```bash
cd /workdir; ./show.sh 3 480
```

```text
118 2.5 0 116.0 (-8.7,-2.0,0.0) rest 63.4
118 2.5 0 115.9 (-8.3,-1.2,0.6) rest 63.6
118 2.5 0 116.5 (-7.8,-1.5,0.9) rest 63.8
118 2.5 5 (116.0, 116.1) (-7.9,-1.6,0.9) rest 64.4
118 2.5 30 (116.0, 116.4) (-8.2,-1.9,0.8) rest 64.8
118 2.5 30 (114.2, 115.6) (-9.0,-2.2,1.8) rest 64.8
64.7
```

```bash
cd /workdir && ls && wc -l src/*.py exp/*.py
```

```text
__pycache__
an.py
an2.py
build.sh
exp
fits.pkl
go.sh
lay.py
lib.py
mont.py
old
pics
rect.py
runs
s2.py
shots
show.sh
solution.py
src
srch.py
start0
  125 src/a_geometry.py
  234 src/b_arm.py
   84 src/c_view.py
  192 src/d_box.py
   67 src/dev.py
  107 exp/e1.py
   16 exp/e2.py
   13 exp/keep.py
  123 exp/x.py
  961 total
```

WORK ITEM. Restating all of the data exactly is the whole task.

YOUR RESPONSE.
```bash
cd /workdir; ./show.sh 3 480
```

```text
118 2.5 0 116.0 (-8.7,-2.0,0.0) rest 63.4
118 2.5 0 115.9 (-8.3,-1.2,0.6) rest 63.6
118 2.5 0 116.5 (-7.8,-1.5,0.9) rest 63.8
118 2.5 5 (116.0, 116.1) (-7.9,-1.6,0.9) rest 64.4
118 2.5 30 (116.0, 116.4) (-8.2,-1.9,0.8) rest 64.8
118 2.5 30 (114.2, 115.6) (-9.0,-2.2,1.8) rest 64.8
64.7
```

```bash
cd /workdir && ls && wc -l src/*.py exp/*.py
```

```text
__pycache__
an.py
an2.py
build.sh
exp
fits.pkl
go.sh
lay.py
lib.py
mont.py
old
pics
rect.py
runs
s2.py
shots
show.sh
solution.py
src
srch.py
start0
  125 src/a_geometry.py
  234 src/b_arm.py
   84 src/c_view.py
  192 src/d_box.py
   67 src/dev.py
  107 exp/e1.py
   16 exp/e2.py
   13 exp/keep.py
  123 exp/x.py
  961 total
```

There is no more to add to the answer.